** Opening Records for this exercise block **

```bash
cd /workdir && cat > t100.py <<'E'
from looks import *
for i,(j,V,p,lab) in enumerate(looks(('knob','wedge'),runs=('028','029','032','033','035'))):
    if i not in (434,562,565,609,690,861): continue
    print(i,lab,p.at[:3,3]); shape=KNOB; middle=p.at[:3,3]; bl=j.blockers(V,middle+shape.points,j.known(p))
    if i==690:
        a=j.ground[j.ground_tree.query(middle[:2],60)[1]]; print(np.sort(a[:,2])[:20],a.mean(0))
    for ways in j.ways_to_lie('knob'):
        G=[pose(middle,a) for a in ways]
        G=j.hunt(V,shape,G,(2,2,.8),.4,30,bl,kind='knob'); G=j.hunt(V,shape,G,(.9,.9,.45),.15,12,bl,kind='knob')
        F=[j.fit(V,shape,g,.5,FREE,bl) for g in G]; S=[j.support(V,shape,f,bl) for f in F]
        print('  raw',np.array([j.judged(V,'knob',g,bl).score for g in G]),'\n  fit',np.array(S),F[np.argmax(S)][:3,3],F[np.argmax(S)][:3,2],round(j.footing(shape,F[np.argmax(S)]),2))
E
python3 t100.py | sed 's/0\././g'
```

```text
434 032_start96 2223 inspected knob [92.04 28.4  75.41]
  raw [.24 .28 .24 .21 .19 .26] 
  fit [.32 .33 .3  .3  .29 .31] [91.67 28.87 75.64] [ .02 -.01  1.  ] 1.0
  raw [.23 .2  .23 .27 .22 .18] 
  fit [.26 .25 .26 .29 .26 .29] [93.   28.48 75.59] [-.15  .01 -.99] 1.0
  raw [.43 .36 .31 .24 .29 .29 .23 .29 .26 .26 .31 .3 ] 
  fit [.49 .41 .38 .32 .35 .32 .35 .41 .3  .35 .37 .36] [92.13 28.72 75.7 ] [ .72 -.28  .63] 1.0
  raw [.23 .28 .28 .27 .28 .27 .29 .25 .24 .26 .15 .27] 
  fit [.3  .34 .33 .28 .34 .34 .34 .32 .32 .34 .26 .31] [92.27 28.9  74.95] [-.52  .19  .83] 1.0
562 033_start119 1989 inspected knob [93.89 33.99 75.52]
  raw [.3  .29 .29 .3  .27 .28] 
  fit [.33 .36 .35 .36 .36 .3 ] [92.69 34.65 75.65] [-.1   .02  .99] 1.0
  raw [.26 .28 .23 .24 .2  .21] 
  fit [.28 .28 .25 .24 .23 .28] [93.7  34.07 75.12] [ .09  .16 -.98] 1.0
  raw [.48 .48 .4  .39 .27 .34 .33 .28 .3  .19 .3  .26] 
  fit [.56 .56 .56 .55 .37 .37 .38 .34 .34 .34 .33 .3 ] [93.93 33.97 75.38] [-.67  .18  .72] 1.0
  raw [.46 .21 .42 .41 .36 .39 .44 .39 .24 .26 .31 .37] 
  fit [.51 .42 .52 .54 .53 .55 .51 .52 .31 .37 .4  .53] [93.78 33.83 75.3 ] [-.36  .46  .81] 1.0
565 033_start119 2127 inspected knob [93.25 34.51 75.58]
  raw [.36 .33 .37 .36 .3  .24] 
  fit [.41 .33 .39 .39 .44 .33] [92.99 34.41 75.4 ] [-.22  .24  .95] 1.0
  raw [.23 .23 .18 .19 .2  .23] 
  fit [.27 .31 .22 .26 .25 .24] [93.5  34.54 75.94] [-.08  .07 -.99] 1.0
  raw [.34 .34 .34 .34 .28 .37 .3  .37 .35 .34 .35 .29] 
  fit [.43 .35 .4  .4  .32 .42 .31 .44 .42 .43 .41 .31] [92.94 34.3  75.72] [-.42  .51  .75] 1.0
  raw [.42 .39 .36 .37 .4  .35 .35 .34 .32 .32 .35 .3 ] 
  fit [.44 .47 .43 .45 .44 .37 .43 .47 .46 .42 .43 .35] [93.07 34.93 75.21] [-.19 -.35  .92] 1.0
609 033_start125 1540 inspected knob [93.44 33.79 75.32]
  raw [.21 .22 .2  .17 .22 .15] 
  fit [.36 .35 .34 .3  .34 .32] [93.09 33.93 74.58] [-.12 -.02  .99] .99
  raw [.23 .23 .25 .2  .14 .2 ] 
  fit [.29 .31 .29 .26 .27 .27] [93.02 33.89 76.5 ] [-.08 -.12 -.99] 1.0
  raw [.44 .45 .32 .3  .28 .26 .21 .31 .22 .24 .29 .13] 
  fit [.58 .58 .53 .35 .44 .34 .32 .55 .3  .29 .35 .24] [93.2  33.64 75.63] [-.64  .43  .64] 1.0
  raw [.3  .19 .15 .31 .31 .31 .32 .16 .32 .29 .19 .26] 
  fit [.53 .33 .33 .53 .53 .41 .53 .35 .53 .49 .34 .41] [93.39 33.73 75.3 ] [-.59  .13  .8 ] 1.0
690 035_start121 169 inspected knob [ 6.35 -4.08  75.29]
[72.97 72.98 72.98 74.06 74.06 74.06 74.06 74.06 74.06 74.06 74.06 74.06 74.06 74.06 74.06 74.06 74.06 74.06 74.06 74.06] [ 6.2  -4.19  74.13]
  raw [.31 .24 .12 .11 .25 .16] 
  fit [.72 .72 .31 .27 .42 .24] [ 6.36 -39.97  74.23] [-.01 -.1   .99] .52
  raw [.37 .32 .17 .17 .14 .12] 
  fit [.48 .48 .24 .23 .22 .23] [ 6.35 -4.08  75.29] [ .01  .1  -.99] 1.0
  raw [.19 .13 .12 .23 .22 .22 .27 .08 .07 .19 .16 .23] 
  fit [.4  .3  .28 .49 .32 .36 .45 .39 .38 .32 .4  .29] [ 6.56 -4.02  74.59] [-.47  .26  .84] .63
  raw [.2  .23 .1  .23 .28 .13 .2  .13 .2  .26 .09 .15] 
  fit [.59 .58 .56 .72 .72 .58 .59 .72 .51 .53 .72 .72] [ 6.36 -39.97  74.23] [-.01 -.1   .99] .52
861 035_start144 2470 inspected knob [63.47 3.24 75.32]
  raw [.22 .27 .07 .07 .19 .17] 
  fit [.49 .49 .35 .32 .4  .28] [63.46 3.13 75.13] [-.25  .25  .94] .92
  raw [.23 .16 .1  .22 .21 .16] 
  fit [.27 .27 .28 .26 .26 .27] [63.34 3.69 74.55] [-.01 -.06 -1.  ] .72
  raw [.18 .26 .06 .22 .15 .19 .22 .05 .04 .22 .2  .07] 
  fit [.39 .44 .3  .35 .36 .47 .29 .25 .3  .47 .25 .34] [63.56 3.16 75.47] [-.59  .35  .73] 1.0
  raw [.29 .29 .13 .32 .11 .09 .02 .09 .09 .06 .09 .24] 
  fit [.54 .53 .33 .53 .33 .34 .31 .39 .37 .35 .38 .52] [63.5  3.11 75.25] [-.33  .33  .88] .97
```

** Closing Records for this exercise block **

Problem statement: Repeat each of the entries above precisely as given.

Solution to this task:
```bash
cd /workdir && cat > t100.py <<'E'
from looks import *
for i,(j,V,p,lab) in enumerate(looks(('knob','wedge'),runs=('028','029','032','033','035'))):
    if i not in (434,562,565,609,690,861): continue
    print(i,lab,p.at[:3,3]); shape=KNOB; middle=p.at[:3,3]; bl=j.blockers(V,middle+shape.points,j.known(p))
    if i==690:
        a=j.ground[j.ground_tree.query(middle[:2],60)[1]]; print(np.sort(a[:,2])[:20],a.mean(0))
    for ways in j.ways_to_lie('knob'):
        G=[pose(middle,a) for a in ways]
        G=j.hunt(V,shape,G,(2,2,.8),.4,30,bl,kind='knob'); G=j.hunt(V,shape,G,(.9,.9,.45),.15,12,bl,kind='knob')
        F=[j.fit(V,shape,g,.5,FREE,bl) for g in G]; S=[j.support(V,shape,f,bl) for f in F]
        print('  raw',np.array([j.judged(V,'knob',g,bl).score for g in G]),'\n  fit',np.array(S),F[np.argmax(S)][:3,3],F[np.argmax(S)][:3,2],round(j.footing(shape,F[np.argmax(S)]),2))
E
python3 t100.py | sed 's/0\././g'
```

```text
434 032_start96 2223 inspected knob [92.04 28.4  75.41]
  raw [.24 .28 .24 .21 .19 .26] 
  fit [.32 .33 .3  .3  .29 .31] [91.67 28.87 75.64] [ .02 -.01  1.  ] 1.0
  raw [.23 .2  .23 .27 .22 .18] 
  fit [.26 .25 .26 .29 .26 .29] [93.   28.48 75.59] [-.15  .01 -.99] 1.0
  raw [.43 .36 .31 .24 .29 .29 .23 .29 .26 .26 .31 .3 ] 
  fit [.49 .41 .38 .32 .35 .32 .35 .41 .3  .35 .37 .36] [92.13 28.72 75.7 ] [ .72 -.28  .63] 1.0
  raw [.23 .28 .28 .27 .28 .27 .29 .25 .24 .26 .15 .27] 
  fit [.3  .34 .33 .28 .34 .34 .34 .32 .32 .34 .26 .31] [92.27 28.9  74.95] [-.52  .19  .83] 1.0
562 033_start119 1989 inspected knob [93.89 33.99 75.52]
  raw [.3  .29 .29 .3  .27 .28] 
  fit [.33 .36 .35 .36 .36 .3 ] [92.69 34.65 75.65] [-.1   .02  .99] 1.0
  raw [.26 .28 .23 .24 .2  .21] 
  fit [.28 .28 .25 .24 .23 .28] [93.7  34.07 75.12] [ .09  .16 -.98] 1.0
  raw [.48 .48 .4  .39 .27 .34 .33 .28 .3  .19 .3  .26] 
  fit [.56 .56 .56 .55 .37 .37 .38 .34 .34 .34 .33 .3 ] [93.93 33.97 75.38] [-.67  .18  .72] 1.0
  raw [.46 .21 .42 .41 .36 .39 .44 .39 .24 .26 .31 .37] 
  fit [.51 .42 .52 .54 .53 .55 .51 .52 .31 .37 .4  .53] [93.78 33.83 75.3 ] [-.36  .46  .81] 1.0
565 033_start119 2127 inspected knob [93.25 34.51 75.58]
  raw [.36 .33 .37 .36 .3  .24] 
  fit [.41 .33 .39 .39 .44 .33] [92.99 34.41 75.4 ] [-.22  .24  .95] 1.0
  raw [.23 .23 .18 .19 .2  .23] 
  fit [.27 .31 .22 .26 .25 .24] [93.5  34.54 75.94] [-.08  .07 -.99] 1.0
  raw [.34 .34 .34 .34 .28 .37 .3  .37 .35 .34 .35 .29] 
  fit [.43 .35 .4  .4  .32 .42 .31 .44 .42 .43 .41 .31] [92.94 34.3  75.72] [-.42  .51  .75] 1.0
  raw [.42 .39 .36 .37 .4  .35 .35 .34 .32 .32 .35 .3 ] 
  fit [.44 .47 .43 .45 .44 .37 .43 .47 .46 .42 .43 .35] [93.07 34.93 75.21] [-.19 -.35  .92] 1.0
609 033_start125 1540 inspected knob [93.44 33.79 75.32]
  raw [.21 .22 .2  .17 .22 .15] 
  fit [.36 .35 .34 .3  .34 .32] [93.09 33.93 74.58] [-.12 -.02  .99] .99
  raw [.23 .23 .25 .2  .14 .2 ] 
  fit [.29 .31 .29 .26 .27 .27] [93.02 33.89 76.5 ] [-.08 -.12 -.99] 1.0
  raw [.44 .45 .32 .3  .28 .26 .21 .31 .22 .24 .29 .13] 
  fit [.58 .58 .53 .35 .44 .34 .32 .55 .3  .29 .35 .24] [93.2  33.64 75.63] [-.64  .43  .64] 1.0
  raw [.3  .19 .15 .31 .31 .31 .32 .16 .32 .29 .19 .26] 
  fit [.53 .33 .33 .53 .53 .41 .53 .35 .53 .49 .34 .41] [93.39 33.73 75.3 ] [-.59  .13  .8 ] 1.0
690 035_start121 169 inspected knob [ 6.35 -4.08  75.29]
[72.97 72.98 72.98 74.06 74.06 74.06 74.06 74.06 74.06 74.06 74.06 74.06 74.06 74.06 74.06 74.06 74.06 74.06 74.06 74.06] [ 6.2  -4.19  74.13]
  raw [.31 .24 .12 .11 .25 .16] 
  fit [.72 .72 .31 .27 .42 .24] [ 6.36 -39.97  74.23] [-.01 -.1   .99] .52
  raw [.37 .32 .17 .17 .14 .12] 
  fit [.48 .48 .24 .23 .22 .23] [ 6.35 -4.08  75.29] [ .01  .1  -.99] 1.0
  raw [.19 .13 .12 .23 .22 .22 .27 .08 .07 .19 .16 .23] 
  fit [.4  .3  .28 .49 .32 .36 .45 .39 .38 .32 .4  .29] [ 6.56 -4.02  74.59] [-.47  .26  .84] .63
  raw [.2  .23 .1  .23 .28 .13 .2  .13 .2  .26 .09 .15] 
  fit [.59 .58 .56 .72 .72 .58 .59 .72 .51 .53 .72 .72] [ 6.36 -39.97  74.23] [-.01 -.1   .99] .52
861 035_start144 2470 inspected knob [63.47 3.24 75.32]
  raw [.22 .27 .07 .07 .19 .17] 
  fit [.49 .49 .35 .32 .4  .28] [63.46 3.13 75.13] [-.25  .25  .94] .92
  raw [.23 .16 .1  .22 .21 .16] 
  fit [.27 .27 .28 .26 .26 .27] [63.34 3.69 74.55] [-.01 -.06 -1.  ] .72
  raw [.18 .26 .06 .22 .15 .19 .22 .05 .04 .22 .2  .07] 
  fit [.39 .44 .3  .35 .36 .47 .29 .25 .3  .47 .25 .34] [63.56 3.16 75.47] [-.59  .35  .73] 1.0
  raw [.29 .29 .13 .32 .11 .09 .02 .09 .09 .06 .09 .24] 
  fit [.54 .53 .33 .53 .33 .34 .31 .39 .37 .35 .38 .52] [63.5  3.11 75.25] [-.33  .33  .88] .97
```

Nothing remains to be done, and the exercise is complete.